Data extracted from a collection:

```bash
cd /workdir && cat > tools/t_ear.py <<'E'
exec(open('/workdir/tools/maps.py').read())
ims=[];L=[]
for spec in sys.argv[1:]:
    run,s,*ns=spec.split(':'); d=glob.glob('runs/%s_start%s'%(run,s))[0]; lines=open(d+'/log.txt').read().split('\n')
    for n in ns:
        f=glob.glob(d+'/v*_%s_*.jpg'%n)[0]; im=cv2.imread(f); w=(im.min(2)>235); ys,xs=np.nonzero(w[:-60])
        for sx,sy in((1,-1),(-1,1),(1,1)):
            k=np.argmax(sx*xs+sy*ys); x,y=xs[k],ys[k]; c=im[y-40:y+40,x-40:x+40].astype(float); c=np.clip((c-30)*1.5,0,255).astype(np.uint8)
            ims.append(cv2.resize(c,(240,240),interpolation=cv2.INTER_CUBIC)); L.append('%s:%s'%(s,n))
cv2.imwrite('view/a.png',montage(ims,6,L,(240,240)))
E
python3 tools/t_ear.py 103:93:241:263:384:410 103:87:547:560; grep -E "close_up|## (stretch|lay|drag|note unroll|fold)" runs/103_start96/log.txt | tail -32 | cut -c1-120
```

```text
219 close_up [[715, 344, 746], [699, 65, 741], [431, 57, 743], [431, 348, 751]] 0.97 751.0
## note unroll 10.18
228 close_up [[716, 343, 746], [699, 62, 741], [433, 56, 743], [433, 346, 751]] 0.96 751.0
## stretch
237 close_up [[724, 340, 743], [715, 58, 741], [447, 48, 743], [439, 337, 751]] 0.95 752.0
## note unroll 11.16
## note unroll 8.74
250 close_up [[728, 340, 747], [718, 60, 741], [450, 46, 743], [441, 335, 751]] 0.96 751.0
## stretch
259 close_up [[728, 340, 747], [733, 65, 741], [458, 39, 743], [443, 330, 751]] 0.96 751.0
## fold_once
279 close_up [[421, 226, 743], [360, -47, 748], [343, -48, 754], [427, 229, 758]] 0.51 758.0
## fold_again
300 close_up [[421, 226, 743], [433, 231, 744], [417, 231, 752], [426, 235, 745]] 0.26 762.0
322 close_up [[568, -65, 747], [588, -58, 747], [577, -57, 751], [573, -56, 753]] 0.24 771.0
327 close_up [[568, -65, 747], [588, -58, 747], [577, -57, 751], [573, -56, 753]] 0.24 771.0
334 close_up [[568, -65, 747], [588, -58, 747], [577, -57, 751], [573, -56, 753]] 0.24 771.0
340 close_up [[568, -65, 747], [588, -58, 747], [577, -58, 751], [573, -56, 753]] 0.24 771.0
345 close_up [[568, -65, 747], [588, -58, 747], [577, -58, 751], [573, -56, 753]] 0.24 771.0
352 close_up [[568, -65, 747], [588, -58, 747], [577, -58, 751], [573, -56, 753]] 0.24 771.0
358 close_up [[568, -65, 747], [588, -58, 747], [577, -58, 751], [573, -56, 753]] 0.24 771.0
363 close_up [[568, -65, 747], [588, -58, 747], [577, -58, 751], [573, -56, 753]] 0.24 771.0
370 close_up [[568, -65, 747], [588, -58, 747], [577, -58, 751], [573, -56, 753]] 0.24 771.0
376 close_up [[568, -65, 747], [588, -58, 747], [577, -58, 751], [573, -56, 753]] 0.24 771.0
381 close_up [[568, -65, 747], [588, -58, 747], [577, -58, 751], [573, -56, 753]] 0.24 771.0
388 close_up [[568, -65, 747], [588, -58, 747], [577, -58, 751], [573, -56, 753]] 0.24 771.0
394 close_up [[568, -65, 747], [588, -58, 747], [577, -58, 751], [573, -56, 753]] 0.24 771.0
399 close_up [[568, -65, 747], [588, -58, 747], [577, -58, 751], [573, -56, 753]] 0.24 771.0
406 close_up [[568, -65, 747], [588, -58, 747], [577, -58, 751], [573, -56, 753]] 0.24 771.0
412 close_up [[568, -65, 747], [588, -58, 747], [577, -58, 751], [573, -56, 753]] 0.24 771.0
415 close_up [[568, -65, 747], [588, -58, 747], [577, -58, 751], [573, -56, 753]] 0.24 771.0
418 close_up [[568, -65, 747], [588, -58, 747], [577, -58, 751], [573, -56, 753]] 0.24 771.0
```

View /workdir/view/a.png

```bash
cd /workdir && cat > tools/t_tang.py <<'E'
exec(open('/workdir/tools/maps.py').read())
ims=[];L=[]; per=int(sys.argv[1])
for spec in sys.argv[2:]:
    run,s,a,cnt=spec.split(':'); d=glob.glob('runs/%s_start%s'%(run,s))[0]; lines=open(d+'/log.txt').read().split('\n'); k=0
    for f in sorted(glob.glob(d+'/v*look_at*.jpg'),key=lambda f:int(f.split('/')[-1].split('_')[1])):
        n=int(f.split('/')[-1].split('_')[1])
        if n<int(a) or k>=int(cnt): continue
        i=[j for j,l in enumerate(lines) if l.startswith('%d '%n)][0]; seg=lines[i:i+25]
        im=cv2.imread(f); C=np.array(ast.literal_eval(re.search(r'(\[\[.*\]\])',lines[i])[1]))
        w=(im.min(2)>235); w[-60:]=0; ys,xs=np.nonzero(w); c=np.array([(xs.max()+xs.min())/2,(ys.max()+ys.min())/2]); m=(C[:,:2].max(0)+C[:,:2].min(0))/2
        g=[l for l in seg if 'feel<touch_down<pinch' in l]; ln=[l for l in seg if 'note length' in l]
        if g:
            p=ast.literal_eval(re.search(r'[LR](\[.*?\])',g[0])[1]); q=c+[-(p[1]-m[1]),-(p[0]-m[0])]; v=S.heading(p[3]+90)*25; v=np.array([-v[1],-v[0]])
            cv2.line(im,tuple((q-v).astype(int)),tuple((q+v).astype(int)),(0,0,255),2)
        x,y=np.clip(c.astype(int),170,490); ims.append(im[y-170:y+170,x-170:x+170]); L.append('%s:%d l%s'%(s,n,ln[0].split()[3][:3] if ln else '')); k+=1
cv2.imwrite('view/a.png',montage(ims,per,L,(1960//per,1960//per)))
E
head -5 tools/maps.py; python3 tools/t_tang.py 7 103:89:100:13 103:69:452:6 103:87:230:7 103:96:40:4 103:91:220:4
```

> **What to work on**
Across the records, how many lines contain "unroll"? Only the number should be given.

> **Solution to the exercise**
4